A children's rabbit-throwing contest in a remote rural community has been cancelled after concerns were raised by the SPCA.
The competition was to be part of next Saturday's annual pig hunt in Waiau, about 120km north of Christchurch.
Youngsters under 14 were to toss the carcasses of rabbits they had killed while hunting with their parents.
Pig hunt president Jo Moriarty said on Wednesday Waiau was a rural, hunting town and no one was worried about their children throwing dead animals.
But the following day she confirmed the event would not go ahead after being told of the SPCA's concerns.
"I have spoken to the other members of the committee and we have decided not to go ahead with it. The publicity will not be good for our community.
"We will be doing something else for the children, probably a beanbag-throwing competition."
SPCA national chief executive Robyn Kippenberger said she had no problem with people hunting and shooting rabbits - providing it was done humanely.

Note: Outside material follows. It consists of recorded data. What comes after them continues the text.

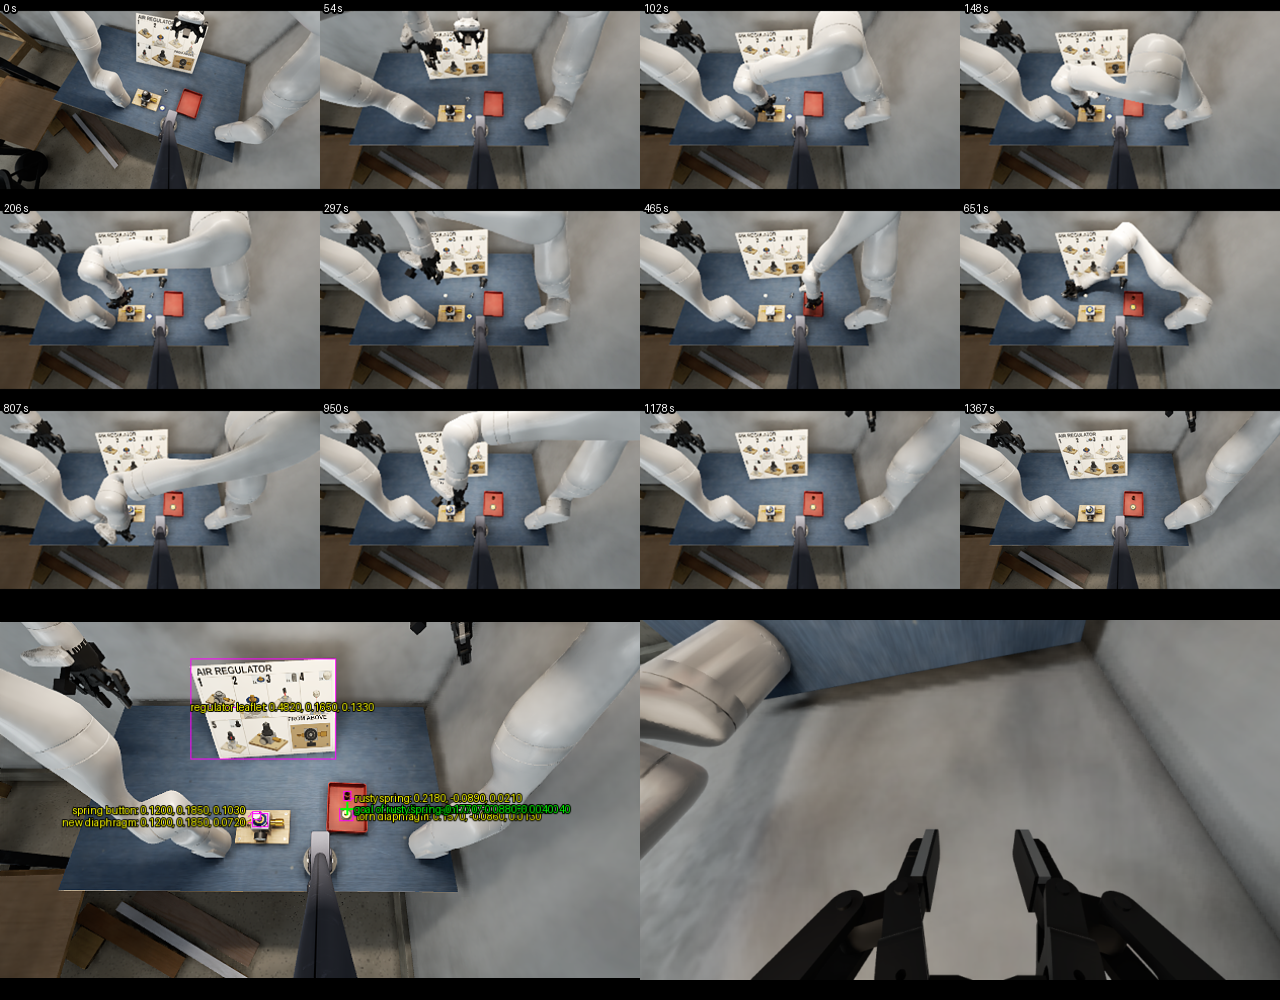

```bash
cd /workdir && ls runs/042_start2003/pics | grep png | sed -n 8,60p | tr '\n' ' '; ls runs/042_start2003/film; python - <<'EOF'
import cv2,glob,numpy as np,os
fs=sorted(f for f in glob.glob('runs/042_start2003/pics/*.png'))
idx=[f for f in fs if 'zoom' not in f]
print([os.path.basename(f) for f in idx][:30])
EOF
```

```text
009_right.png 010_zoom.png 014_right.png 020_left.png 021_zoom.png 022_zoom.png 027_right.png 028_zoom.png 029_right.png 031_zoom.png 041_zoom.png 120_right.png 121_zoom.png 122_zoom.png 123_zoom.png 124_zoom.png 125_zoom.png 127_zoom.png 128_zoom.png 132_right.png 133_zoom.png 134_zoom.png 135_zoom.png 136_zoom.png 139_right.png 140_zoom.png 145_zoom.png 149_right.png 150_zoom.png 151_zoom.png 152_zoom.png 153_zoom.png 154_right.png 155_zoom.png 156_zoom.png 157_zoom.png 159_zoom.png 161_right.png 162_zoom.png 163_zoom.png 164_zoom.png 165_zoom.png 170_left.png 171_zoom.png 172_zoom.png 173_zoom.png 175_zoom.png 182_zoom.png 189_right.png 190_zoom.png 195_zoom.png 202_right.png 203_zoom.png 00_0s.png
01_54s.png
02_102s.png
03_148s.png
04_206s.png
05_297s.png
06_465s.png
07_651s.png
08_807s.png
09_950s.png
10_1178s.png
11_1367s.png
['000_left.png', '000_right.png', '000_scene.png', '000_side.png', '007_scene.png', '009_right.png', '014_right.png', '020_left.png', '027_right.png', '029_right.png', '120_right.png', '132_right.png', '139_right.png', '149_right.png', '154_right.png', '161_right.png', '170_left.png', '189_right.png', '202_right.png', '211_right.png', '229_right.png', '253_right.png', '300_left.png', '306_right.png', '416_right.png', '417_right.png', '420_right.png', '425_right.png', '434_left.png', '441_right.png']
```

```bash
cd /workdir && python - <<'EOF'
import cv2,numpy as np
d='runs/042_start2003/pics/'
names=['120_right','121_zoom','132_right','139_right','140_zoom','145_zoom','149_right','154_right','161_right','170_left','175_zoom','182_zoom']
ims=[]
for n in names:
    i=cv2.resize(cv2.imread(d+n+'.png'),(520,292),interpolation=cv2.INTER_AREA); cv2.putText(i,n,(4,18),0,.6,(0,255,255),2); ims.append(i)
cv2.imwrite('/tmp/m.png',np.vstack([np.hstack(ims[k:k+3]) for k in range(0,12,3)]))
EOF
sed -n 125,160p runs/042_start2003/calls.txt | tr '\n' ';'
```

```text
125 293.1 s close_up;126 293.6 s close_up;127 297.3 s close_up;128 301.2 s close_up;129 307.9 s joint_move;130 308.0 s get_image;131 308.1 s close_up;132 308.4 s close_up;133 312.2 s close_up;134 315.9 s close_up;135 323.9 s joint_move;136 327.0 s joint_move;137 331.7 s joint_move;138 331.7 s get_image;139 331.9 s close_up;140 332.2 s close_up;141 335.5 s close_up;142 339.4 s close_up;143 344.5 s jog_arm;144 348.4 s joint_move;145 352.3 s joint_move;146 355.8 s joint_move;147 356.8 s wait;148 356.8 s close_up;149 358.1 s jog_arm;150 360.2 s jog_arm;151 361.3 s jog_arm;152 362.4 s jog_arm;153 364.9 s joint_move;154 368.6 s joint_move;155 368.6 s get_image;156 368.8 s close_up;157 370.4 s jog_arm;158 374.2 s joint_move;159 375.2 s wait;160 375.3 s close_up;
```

She said the contest was a "desecration" that could cause children to think animal cruelty was acceptable. "We live in an extraordinarily violent society that doesn't seem to care about life or the quality of it in many instances.
"This is something that encourages children to think of dead animals as fun. Rabbits are pests; killing them is not fun, it's a necessity.
"Everyone deserves respect in life and death. If someone threw your grandmother after she died you wouldn't like it."
The pig hunt has been running since 2002 as a fundraiser for a local horse trial and will go ahead as planned.
Although the rabbit-throwing contest was held last year without complaint, Moriarty said she could see where the SPCA was coming from.
"I can understand why someone would think that it would not be good for children. But pig-hunting competitions go on in communities all over New Zealand."
Rabbits are one of New Zealand's biggest pests. Introduced in the 1880s to provide game for sportsmen and remind settlers of home, they soon reached plague proportions, stripping vegetation and causing erosion.
In 1938 the Government set up district boards to reduce the population but by the 1980s they were gone, leaving farmers to fend for themselves.
The Government stepped in again the following decade, introducing two diseases - first myxomatosis, then rabbit calicivirus disease - but the feral rabbit population now numbers about 30 million.
According to the Ministry of Agriculture and Forestry, rabbits cause an estimated $22 million damage to the economy each year in control costs and lost production.